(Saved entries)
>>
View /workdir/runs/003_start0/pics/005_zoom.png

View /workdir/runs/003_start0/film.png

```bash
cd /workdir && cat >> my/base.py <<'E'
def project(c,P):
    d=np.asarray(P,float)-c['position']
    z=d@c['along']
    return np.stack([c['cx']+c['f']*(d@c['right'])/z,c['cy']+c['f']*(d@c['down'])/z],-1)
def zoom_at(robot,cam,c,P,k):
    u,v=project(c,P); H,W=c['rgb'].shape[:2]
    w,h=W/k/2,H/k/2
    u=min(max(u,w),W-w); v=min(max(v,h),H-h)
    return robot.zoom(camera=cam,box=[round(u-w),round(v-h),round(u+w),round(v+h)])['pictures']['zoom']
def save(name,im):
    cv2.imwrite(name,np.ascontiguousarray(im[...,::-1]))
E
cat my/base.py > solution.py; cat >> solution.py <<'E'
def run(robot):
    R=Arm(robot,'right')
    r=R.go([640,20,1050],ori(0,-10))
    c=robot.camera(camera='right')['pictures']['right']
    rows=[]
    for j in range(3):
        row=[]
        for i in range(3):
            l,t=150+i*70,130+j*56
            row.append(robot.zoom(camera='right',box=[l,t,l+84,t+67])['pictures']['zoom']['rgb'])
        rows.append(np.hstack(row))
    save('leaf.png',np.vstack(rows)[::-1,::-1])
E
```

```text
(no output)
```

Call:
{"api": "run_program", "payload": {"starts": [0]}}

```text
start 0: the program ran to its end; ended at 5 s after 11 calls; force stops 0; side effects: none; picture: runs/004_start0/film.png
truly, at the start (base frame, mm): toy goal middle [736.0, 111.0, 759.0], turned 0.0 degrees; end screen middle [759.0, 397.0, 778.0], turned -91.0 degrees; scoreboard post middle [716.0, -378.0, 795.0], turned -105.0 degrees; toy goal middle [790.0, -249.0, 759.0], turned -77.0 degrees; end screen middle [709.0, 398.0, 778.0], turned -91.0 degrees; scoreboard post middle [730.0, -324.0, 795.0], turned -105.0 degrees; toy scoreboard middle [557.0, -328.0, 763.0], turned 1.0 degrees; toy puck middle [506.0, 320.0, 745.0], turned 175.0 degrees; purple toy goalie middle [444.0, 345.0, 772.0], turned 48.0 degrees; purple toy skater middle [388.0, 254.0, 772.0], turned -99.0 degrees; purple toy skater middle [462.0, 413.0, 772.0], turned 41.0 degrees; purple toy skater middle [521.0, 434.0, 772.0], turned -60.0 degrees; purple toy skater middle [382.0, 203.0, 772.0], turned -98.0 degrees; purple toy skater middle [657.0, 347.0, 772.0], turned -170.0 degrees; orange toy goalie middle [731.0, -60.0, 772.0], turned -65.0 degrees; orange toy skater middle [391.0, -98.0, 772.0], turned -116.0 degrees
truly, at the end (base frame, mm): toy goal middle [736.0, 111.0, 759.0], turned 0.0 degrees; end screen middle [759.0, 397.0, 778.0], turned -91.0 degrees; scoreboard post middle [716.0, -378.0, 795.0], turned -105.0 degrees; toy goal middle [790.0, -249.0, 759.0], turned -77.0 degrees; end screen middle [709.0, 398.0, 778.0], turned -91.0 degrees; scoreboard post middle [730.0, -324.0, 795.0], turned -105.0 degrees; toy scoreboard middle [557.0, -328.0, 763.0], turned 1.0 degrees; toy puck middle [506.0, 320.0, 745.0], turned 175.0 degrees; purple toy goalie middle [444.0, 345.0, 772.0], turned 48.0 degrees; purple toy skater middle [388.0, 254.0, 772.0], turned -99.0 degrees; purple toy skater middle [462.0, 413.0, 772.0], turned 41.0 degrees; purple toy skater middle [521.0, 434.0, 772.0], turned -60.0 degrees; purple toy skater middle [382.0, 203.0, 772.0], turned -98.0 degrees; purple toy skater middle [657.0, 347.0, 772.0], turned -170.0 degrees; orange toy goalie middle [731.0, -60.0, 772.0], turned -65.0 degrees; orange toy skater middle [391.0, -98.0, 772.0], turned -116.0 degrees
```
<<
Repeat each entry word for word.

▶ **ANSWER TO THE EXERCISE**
View /workdir/runs/003_start0/pics/005_zoom.png

View /workdir/runs/003_start0/film.png

```bash
cd /workdir && cat >> my/base.py <<'E'
def project(c,P):
    d=np.asarray(P,float)-c['position']
    z=d@c['along']
    return np.stack([c['cx']+c['f']*(d@c['right'])/z,c['cy']+c['f']*(d@c['down'])/z],-1)
def zoom_at(robot,cam,c,P,k):
    u,v=project(c,P); H,W=c['rgb'].shape[:2]
    w,h=W/k/2,H/k/2
    u=min(max(u,w),W-w); v=min(max(v,h),H-h)
    return robot.zoom(camera=cam,box=[round(u-w),round(v-h),round(u+w),round(v+h)])['pictures']['zoom']
def save(name,im):
    cv2.imwrite(name,np.ascontiguousarray(im[...,::-1]))
E
cat my/base.py > solution.py; cat >> solution.py <<'E'
def run(robot):
    R=Arm(robot,'right')
    r=R.go([640,20,1050],ori(0,-10))
    c=robot.camera(camera='right')['pictures']['right']
    rows=[]
    for j in range(3):
        row=[]
        for i in range(3):
            l,t=150+i*70,130+j*56
            row.append(robot.zoom(camera='right',box=[l,t,l+84,t+67])['pictures']['zoom']['rgb'])
        rows.append(np.hstack(row))
    save('leaf.png',np.vstack(rows)[::-1,::-1])
E
```

```text
(no output)
```

Call:
{"api": "run_program", "payload": {"starts": [0]}}

```text
start 0: the program ran to its end; ended at 5 s after 11 calls; force stops 0; side effects: none; picture: runs/004_start0/film.png
truly, at the start (base frame, mm): toy goal middle [736.0, 111.0, 759.0], turned 0.0 degrees; end screen middle [759.0, 397.0, 778.0], turned -91.0 degrees; scoreboard post middle [716.0, -378.0, 795.0], turned -105.0 degrees; toy goal middle [790.0, -249.0, 759.0], turned -77.0 degrees; end screen middle [709.0, 398.0, 778.0], turned -91.0 degrees; scoreboard post middle [730.0, -324.0, 795.0], turned -105.0 degrees; toy scoreboard middle [557.0, -328.0, 763.0], turned 1.0 degrees; toy puck middle [506.0, 320.0, 745.0], turned 175.0 degrees; purple toy goalie middle [444.0, 345.0, 772.0], turned 48.0 degrees; purple toy skater middle [388.0, 254.0, 772.0], turned -99.0 degrees; purple toy skater middle [462.0, 413.0, 772.0], turned 41.0 degrees; purple toy skater middle [521.0, 434.0, 772.0], turned -60.0 degrees; purple toy skater middle [382.0, 203.0, 772.0], turned -98.0 degrees; purple toy skater middle [657.0, 347.0, 772.0], turned -170.0 degrees; orange toy goalie middle [731.0, -60.0, 772.0], turned -65.0 degrees; orange toy skater middle [391.0, -98.0, 772.0], turned -116.0 degrees
truly, at the end (base frame, mm): toy goal middle [736.0, 111.0, 759.0], turned 0.0 degrees; end screen middle [759.0, 397.0, 778.0], turned -91.0 degrees; scoreboard post middle [716.0, -378.0, 795.0], turned -105.0 degrees; toy goal middle [790.0, -249.0, 759.0], turned -77.0 degrees; end screen middle [709.0, 398.0, 778.0], turned -91.0 degrees; scoreboard post middle [730.0, -324.0, 795.0], turned -105.0 degrees; toy scoreboard middle [557.0, -328.0, 763.0], turned 1.0 degrees; toy puck middle [506.0, 320.0, 745.0], turned 175.0 degrees; purple toy goalie middle [444.0, 345.0, 772.0], turned 48.0 degrees; purple toy skater middle [388.0, 254.0, 772.0], turned -99.0 degrees; purple toy skater middle [462.0, 413.0, 772.0], turned 41.0 degrees; purple toy skater middle [521.0, 434.0, 772.0], turned -60.0 degrees; purple toy skater middle [382.0, 203.0, 772.0], turned -98.0 degrees; purple toy skater middle [657.0, 347.0, 772.0], turned -170.0 degrees; orange toy goalie middle [731.0, -60.0, 772.0], turned -65.0 degrees; orange toy skater middle [391.0, -98.0, 772.0], turned -116.0 degrees
```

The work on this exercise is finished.